On our return we made a detour to the right and came upon several graves, a few of which were fenced in with bushes and had rude headstones, or a post to mark the spot. Other graves were neglected and overgrown with weeds. Here a variety of the “Frangipane” (Plumieria acuminata), was very lovely, bearing immense clusters of its waxy flowers which exhale a most delicious odour. These flowers are white with a yellow centre, and are flushed with purple behind. This plant, or, as seen here in Sulu, small tree, is common throughout the Malay region, and is by the natives esteemed as a suitable decoration for the graves of their friends. Its Malay name of “Bunga orang sudah mati,” meaning literally, “Dead man’s flower.” We returned to the river near the market-place and obtained a nice cool bath previous to returning for breakfast on board. About two o’clock we all returned, and leaving the boat in a creek a little beyond the headman’s house, we bore across the plain to the right through an orchard-like grove of teak-trees. I had stopped to load my gun before starting, and when I hastened on to rejoin my friends, I found them at the foot of a dead teak-tree, where they had kindly awaited my coming to point out a pretty pink-flowered orchid which was clinging to the naked branches right in the blazing sunshine, and flowering most profusely.

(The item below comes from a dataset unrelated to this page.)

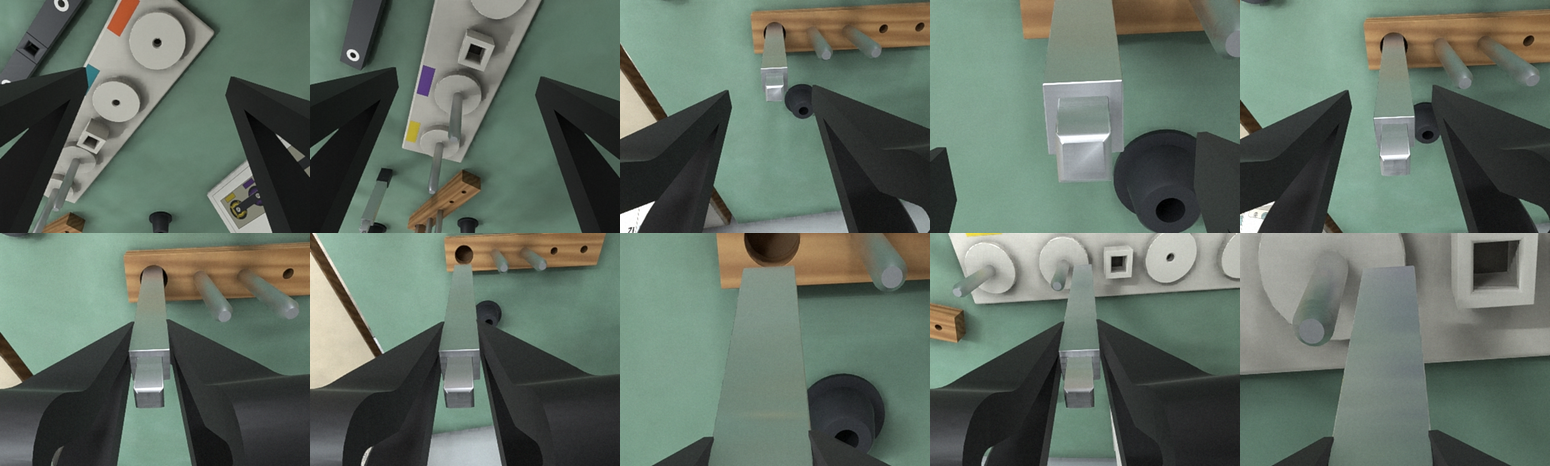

We at last came to an undulating plain of coarse “lallang” grass four feet in height, while the soil at our feet was thickly paved with vitrified slag or scoriÆ, the product of the island during its volcanic epoch. It was very hot, and the walking over the sharp stones, hidden as they were in the tall grass, was, to say the least of it, very troublesome. We had expected to find deer or wild pig in the patches of thick jungle which occur here and there, but the dogs were too wild and did not hunt the ground well. Along the edge of a bit of old forest we obtained an occasional shot at a bird or two, and amongst others we secured a golden oriole with black wing, tips and tail, a small hawk, and a large greenish paroquet, together with several pigeons. The black and white and large blue pigeons were extremely plentiful here, as also were white paroquets, but these last were too wary to allow us within range.

I made several dips into the patches of old forest in search of plants, but nothing of interest was seen. Orchids appeared to be very rare, and with the exception of a dingy yellow-flowered cleisostoma which grew rather plentifully on the teak-trees, nothing more was seen. We had had a long and wearying walk, and it was about half-an-hour before sundown when we returned to the boat and pulled to the ship for dinner. I was very tired, but altogether pleased at having secured at least one new species of orchid as well as two or three birds that I had never seen before. After dinner I occupied myself in sketching my new pink orchid and in helping my “boy” skin the birds I wished to preserve.

I was happy in the labour, and no description could possibly convey any idea of that delight which fills one when new and beautiful objects of natural history are discovered for the first time.